Tadej Pogačar not focused on making history alongside Coppi and Merckx
Il Lombardia winner says, 'I just like ride my bike, going to races and giving my all'
Tadej Pogacar (UAE Team Emirates) seems to win the biggest races in cycling with ease, racing on instinct, simply for the thrill of it all.
An Il Lombardia victory completed the 23-year-old Slovenian's exceptional 2021 season, giving him a place in history alongside Fausto Coppi and Eddy Merckx for winning two Monuments and the Tour de France in the same season. Yet he insisted that he is not that interested in making history.
"I just like riding my bike, going to races and giving my all. If I make history or not, I just enjoy it. I don't think about what's going to be. I just enjoy the moment," he explained after his win in Bergamo.
"I just like racing. I like one-week races, Grand Tours and I also love one-day races because they're different, they're more thrilling and interesting. I really like that kind of racing.
"It's been a really crazy season, from the start to the finish," he explained.
"I can't be more happy. There have been great moments with the team and with the national team. It's an amazing year."
Pogacar hopes for more of the same in 2022, despite the expectation and attention that such dominance creates.
"My dream is to enjoy my cycling as much as possible. When I stop enjoying it then I'll search for new goals," he said.
"My programmes for the next season are more or less the same: to do the big races and to try my best every year."
Pogacar is making history in the modern era of the sport and not just in the record books.

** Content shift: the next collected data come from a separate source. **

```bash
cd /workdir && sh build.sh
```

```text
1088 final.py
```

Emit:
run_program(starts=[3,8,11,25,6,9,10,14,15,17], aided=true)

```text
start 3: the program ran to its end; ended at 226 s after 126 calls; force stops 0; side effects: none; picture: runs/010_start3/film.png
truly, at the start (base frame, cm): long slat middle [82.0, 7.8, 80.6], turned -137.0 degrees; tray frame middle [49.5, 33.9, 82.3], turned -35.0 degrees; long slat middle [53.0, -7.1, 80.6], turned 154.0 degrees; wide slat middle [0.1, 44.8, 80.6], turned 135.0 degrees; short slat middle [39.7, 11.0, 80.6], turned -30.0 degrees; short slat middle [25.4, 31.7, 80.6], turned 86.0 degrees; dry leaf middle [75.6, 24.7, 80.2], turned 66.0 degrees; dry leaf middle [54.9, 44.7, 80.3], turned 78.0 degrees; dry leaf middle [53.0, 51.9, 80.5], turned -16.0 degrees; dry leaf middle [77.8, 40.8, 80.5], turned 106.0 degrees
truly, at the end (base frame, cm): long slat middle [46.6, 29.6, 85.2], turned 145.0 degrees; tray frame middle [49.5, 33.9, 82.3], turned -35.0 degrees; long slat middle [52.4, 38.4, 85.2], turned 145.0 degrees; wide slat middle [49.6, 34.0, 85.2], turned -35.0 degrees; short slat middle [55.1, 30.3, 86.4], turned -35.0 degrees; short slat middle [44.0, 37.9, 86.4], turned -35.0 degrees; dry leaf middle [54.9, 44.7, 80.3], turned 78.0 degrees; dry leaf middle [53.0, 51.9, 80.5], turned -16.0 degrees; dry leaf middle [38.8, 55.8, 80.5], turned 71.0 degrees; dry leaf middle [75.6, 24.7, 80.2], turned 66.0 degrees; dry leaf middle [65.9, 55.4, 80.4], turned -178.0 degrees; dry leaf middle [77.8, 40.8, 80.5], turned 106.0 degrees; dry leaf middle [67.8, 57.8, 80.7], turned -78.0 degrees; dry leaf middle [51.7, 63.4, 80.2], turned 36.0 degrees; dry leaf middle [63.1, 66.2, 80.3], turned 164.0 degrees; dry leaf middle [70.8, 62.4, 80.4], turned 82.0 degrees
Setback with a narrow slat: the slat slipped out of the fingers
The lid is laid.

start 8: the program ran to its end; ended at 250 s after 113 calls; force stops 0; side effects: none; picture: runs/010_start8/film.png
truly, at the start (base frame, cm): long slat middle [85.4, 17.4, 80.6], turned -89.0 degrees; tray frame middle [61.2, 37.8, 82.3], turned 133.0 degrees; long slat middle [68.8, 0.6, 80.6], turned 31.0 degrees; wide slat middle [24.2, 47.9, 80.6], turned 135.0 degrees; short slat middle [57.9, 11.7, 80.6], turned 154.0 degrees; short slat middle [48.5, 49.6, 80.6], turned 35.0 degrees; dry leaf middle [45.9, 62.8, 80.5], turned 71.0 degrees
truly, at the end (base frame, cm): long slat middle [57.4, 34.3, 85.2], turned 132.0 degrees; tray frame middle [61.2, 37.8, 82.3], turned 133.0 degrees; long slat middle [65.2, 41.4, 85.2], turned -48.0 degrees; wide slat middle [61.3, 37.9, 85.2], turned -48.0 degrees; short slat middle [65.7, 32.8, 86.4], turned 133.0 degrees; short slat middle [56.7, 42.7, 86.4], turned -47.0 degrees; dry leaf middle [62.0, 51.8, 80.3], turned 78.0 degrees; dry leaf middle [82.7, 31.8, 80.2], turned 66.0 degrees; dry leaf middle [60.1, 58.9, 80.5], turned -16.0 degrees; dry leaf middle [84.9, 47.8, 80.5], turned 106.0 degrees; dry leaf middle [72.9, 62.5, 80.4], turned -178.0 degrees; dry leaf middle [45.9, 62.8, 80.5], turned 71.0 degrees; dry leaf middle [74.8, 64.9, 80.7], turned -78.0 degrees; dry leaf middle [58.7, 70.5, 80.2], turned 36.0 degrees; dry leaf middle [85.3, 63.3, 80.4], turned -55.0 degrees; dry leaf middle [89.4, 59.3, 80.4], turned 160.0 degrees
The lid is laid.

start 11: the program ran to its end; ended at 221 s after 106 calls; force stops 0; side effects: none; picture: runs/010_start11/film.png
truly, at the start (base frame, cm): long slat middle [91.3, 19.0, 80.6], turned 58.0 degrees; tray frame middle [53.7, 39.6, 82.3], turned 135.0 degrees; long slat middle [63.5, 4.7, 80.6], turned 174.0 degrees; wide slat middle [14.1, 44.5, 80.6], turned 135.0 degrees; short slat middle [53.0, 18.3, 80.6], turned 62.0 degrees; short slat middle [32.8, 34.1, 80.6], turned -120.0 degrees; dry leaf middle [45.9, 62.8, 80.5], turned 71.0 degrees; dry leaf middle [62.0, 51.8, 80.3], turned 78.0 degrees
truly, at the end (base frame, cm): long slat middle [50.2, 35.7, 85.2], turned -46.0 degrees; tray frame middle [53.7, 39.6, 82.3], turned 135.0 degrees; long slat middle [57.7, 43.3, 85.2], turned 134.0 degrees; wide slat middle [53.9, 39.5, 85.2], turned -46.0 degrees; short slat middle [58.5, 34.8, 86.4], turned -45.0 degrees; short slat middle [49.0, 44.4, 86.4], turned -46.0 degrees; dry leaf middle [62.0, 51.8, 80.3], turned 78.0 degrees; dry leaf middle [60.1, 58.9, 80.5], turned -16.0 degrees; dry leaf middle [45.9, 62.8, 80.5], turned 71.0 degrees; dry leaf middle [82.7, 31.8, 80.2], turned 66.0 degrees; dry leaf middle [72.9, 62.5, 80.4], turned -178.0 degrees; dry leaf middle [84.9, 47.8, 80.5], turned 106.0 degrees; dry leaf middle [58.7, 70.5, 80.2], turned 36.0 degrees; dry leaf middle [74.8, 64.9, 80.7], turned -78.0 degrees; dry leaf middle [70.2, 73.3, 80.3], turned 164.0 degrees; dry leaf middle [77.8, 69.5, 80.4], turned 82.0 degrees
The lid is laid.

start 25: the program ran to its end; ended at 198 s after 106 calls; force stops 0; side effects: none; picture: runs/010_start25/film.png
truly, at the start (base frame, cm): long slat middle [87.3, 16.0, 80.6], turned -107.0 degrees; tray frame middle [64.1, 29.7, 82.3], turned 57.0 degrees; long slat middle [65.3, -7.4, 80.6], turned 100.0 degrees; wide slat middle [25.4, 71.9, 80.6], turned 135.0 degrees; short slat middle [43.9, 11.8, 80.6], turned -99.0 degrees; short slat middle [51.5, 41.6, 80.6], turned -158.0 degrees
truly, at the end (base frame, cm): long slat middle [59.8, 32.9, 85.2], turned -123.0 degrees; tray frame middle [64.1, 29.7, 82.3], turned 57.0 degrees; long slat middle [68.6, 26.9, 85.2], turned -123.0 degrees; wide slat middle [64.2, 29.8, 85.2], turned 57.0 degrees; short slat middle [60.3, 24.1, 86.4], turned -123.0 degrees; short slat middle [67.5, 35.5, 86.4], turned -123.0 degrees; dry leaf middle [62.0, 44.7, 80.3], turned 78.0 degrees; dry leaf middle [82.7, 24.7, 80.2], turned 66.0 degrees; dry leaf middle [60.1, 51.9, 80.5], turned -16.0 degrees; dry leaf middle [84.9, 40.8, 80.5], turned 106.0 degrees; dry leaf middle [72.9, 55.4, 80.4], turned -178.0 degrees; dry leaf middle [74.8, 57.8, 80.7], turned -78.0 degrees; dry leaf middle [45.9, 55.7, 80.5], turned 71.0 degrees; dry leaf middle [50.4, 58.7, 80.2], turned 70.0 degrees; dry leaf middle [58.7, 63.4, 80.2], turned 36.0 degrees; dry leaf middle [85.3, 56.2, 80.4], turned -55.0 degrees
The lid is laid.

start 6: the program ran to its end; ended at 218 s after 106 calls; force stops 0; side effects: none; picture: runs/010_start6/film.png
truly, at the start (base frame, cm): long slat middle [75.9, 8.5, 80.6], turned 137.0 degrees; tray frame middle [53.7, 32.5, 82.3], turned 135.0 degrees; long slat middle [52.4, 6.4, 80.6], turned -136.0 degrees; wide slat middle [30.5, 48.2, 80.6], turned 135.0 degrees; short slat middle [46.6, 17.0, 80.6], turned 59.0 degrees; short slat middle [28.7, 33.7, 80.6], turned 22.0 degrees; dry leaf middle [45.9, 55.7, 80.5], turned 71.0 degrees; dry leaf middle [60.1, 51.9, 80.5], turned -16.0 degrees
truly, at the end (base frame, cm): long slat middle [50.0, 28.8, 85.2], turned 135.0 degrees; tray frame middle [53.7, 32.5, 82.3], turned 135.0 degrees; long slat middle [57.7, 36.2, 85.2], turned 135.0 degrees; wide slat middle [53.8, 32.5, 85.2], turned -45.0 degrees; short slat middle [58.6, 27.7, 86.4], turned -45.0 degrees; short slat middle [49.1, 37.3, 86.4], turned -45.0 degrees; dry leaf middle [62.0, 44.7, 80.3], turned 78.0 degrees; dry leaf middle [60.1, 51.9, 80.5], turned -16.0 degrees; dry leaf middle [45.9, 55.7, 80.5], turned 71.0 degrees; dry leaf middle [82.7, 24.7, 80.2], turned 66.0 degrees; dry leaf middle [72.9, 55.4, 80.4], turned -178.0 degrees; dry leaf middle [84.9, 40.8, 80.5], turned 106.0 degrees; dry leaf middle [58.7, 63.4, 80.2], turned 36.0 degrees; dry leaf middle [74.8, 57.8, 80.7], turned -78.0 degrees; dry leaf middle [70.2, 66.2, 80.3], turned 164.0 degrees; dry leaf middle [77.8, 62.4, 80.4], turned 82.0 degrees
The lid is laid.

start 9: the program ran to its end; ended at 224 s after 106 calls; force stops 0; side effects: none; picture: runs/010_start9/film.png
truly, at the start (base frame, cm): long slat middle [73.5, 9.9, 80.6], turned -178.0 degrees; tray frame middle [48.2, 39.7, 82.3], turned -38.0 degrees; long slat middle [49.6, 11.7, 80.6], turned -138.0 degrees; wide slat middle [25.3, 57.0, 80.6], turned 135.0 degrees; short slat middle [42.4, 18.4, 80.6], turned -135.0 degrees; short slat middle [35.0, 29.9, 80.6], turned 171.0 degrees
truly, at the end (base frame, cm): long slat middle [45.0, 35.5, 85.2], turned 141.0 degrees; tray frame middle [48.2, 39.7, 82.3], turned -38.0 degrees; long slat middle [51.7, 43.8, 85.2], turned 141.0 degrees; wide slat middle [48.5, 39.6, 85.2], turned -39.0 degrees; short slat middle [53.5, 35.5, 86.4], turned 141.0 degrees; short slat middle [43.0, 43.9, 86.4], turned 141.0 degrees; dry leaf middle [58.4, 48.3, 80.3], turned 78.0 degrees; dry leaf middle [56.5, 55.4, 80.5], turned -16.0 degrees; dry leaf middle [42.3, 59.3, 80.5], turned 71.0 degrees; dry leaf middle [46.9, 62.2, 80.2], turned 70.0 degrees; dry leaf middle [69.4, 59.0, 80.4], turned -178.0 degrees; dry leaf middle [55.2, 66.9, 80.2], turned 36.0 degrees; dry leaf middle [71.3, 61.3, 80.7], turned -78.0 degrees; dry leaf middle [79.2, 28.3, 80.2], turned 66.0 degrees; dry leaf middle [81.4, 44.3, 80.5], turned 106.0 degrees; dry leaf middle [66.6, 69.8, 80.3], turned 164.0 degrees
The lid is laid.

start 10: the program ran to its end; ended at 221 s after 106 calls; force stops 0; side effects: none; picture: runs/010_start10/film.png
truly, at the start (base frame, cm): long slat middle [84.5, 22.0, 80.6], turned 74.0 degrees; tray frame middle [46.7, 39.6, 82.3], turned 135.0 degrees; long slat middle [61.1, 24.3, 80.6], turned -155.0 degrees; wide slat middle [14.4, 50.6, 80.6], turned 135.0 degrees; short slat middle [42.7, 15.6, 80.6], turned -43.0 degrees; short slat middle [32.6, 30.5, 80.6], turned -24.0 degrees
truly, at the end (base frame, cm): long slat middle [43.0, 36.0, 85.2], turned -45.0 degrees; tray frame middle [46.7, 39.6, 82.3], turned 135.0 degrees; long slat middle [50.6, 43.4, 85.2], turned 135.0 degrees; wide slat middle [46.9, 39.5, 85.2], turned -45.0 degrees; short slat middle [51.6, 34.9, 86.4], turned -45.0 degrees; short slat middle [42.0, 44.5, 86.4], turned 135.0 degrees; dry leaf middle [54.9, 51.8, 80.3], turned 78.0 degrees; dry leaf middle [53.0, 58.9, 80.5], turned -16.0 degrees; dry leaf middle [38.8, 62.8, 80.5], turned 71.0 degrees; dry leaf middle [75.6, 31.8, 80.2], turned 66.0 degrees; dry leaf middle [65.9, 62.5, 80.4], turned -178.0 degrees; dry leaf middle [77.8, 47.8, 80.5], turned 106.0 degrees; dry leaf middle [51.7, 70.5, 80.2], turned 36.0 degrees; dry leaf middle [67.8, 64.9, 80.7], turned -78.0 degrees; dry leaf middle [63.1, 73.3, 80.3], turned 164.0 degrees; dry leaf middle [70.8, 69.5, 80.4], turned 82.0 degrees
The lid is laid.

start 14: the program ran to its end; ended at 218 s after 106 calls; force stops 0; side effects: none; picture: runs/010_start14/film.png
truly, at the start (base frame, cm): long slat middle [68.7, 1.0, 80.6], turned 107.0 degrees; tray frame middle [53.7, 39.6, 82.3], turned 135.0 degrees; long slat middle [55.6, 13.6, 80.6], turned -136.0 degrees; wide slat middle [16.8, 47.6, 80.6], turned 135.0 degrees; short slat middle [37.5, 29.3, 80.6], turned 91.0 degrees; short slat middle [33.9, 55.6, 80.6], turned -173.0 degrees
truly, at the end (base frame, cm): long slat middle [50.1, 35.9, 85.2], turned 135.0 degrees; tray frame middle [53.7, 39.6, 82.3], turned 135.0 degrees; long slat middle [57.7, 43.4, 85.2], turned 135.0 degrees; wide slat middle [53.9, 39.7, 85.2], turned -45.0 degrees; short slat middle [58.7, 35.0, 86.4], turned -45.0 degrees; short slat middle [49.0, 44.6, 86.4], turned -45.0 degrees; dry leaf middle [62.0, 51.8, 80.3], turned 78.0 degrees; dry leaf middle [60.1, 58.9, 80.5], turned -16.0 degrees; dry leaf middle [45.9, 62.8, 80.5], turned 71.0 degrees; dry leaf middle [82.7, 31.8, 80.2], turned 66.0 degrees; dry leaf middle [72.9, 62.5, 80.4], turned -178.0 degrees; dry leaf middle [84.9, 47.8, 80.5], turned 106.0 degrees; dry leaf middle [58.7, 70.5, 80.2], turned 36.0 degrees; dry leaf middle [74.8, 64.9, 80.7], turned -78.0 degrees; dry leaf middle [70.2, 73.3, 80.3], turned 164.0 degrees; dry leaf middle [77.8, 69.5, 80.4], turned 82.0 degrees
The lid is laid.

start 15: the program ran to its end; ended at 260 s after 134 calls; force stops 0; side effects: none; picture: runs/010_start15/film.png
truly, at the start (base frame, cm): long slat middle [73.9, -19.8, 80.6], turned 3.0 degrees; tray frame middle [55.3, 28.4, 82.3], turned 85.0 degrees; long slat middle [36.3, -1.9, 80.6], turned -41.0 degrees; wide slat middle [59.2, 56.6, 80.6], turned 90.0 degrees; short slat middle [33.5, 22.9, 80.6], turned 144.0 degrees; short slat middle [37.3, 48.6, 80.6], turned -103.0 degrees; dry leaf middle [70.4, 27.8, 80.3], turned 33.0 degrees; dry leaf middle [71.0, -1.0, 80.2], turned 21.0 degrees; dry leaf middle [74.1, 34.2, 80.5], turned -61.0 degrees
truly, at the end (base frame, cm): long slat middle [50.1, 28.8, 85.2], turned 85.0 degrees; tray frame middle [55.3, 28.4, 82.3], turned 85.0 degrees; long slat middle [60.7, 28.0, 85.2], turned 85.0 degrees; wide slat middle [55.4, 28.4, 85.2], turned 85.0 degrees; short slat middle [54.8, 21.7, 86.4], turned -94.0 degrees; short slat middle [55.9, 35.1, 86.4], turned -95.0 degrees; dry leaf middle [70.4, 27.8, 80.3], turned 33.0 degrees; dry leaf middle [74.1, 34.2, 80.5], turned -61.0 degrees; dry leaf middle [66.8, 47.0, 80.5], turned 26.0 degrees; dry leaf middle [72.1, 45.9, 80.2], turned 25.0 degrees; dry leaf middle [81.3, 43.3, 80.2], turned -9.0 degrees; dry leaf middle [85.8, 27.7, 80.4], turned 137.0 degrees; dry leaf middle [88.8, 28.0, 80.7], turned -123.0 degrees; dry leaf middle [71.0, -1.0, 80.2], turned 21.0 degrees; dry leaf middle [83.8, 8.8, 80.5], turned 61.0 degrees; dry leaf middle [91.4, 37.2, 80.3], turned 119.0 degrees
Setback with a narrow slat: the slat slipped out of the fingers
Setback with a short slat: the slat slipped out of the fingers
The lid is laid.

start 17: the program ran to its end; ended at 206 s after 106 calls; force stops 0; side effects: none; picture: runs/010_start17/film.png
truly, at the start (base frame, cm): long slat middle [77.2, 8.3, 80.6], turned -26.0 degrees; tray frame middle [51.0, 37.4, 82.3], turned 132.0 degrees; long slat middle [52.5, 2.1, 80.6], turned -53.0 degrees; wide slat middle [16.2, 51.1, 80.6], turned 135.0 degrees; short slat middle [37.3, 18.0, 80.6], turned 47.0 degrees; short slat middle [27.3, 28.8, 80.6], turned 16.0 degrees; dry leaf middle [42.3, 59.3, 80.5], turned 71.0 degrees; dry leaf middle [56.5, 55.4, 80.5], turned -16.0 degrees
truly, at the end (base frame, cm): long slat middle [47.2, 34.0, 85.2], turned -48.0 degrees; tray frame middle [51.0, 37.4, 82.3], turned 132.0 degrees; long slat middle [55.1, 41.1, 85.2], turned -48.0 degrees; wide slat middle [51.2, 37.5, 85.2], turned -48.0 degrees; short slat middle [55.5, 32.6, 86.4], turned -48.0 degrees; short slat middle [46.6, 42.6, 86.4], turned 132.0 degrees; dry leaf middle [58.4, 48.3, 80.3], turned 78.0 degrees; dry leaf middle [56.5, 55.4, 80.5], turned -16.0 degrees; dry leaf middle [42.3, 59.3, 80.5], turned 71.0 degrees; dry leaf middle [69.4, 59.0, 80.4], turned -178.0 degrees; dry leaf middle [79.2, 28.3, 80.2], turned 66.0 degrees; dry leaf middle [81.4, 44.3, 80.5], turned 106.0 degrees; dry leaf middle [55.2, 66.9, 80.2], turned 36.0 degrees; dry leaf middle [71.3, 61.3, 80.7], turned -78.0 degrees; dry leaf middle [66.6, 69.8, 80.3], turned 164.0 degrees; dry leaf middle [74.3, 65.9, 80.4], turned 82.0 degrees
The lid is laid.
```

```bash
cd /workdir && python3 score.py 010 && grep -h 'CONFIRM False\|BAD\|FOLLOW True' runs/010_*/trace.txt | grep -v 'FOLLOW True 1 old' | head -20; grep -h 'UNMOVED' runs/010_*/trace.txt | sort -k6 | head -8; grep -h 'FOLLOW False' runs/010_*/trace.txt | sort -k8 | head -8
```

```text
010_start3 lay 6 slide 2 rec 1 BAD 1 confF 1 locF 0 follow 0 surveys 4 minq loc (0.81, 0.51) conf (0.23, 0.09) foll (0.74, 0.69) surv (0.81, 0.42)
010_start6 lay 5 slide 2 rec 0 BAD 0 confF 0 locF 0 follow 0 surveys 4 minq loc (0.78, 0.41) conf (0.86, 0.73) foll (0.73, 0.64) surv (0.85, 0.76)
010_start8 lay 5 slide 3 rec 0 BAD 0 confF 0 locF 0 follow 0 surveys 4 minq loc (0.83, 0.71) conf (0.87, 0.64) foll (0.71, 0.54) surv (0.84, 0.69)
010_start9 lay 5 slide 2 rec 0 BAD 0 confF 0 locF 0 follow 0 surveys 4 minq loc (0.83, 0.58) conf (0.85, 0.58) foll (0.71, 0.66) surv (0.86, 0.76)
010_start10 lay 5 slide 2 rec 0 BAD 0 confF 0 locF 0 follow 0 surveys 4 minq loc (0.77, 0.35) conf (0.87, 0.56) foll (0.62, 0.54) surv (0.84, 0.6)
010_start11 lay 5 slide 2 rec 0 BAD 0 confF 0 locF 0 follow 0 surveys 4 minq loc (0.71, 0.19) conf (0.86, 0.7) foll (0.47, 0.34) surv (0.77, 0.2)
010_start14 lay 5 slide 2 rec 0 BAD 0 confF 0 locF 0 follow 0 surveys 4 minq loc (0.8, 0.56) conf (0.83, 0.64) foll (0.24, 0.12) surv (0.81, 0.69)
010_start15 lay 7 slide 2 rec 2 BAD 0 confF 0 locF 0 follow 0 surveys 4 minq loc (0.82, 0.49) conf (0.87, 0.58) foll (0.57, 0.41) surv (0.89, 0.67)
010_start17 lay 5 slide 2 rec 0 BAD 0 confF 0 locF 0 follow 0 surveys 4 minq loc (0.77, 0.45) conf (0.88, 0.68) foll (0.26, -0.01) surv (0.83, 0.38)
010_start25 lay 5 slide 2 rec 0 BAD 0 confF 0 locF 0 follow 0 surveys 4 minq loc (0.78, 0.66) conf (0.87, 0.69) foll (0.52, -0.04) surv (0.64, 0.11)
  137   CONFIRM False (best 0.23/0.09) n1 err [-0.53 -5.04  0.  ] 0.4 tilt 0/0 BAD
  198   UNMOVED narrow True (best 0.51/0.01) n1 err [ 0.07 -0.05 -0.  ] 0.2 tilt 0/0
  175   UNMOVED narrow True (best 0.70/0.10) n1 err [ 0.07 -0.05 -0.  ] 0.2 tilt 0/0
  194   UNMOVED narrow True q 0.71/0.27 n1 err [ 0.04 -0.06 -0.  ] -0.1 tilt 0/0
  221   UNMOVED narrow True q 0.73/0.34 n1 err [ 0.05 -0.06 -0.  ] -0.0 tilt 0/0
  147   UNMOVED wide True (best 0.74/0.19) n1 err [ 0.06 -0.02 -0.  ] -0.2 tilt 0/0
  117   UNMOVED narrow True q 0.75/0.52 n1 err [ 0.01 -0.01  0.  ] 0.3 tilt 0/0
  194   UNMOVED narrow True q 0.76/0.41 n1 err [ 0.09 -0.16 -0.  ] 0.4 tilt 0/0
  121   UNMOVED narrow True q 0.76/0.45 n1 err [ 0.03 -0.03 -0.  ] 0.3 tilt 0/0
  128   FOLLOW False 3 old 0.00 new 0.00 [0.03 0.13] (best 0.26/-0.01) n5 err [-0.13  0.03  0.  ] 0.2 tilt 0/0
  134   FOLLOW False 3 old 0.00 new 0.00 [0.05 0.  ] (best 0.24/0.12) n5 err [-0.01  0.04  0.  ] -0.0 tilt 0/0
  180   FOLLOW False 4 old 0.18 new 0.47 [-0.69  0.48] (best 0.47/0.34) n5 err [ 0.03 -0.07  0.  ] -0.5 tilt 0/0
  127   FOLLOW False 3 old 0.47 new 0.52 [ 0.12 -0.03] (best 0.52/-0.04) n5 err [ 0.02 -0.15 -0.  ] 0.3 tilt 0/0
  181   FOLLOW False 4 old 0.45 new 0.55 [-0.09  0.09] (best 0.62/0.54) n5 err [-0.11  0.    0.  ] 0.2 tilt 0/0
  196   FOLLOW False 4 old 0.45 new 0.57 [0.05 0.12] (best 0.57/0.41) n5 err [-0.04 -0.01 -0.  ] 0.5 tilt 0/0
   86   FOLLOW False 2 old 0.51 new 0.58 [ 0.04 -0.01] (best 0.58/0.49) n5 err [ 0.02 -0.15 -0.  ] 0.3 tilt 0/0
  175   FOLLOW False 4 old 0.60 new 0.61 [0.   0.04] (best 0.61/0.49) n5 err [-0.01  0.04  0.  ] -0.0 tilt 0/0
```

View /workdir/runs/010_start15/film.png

He can win the hardest one-day Classics, early-season weeklong stage races like the UAE Tour and Tirreno-Adriatico and then the Tour de France.
He is convinced his Classic-winning skills give him an edge in Grand Tours and vice-versa.
"In this cycling, to be competitive in Grand Tours, you need to be good in all kinds of races: you need to be good on the bike, in sprints, in time trials and one-day races. Everything happens in Grand Tours and you can use that experience and it helps everywhere," he suggested.
"That's how racing is becoming now. There are a lot of riders who are good in different kinds of races. I think it's a great time in cycling."
Grand Tour racing is perhaps more calculated but his attack at Il Lombardia was based on pure instinct, sensing the moment was right, seizing the initiative and then having the physical ability to win.
"Davide Formolo and Rafa Majka kept asking me what to do but I had no idea before the final climb. I simply said to try our best and see how we feel," Pogacar revealed in the post-race press conference.
"There were some attacks left and then right but nobody wanted to take control, so I decided to go... I guess it was a good move. It was more on instinct than planned."
Pogacar had endured some bad days in recent weeks but was on a good day on the Passo di Ganda as his rivals struggled to match his pace, then he was unperturbed by Fausto Masnada came across on the descent and sat on his wheel, dispatching him with a perfect late sprint surge in the streets of lower Bergamo.
"When I came to the Italian classics, I still had good and bad days but I kept believing that if I got some race pace in (my legs), then I'd be good in Lombardia," he explained.
"Maybe the bad days helped me. I didn't go over my limits, then Tre Valli Varesine and Milano-Torino gave me good legs. In the finale, I drove all I could on the Ganda, then did my best to stay with Fausto on the last climb. I knew I had a solid sprint and so I knew what I had to do."
Pogacar's final words in the press conference were for directeur sportif Allan Peiper, who was fundamental in his first Tour de France victory in 2020 and has been an important mentor for the Slovenian.
The 61-year-old Australia has been fighting cancer for several years and has revealed he has less energy due to his ongoing treatment. He retired after Paris-Roubaix.
"I'm really sad that he's retiring but also happy for him. He deserves it," Pogacar said with emotion in his voice.
"He's been a great mentor to me. We met for the first time at the Cadel Evans road race (in 2019), that was our first race together and then a year and a half later we won the Tour together and we really bonded.
"He gave me a lot in cycling and even more out of cycling. I have to thank him. I hope he enjoys his retirement."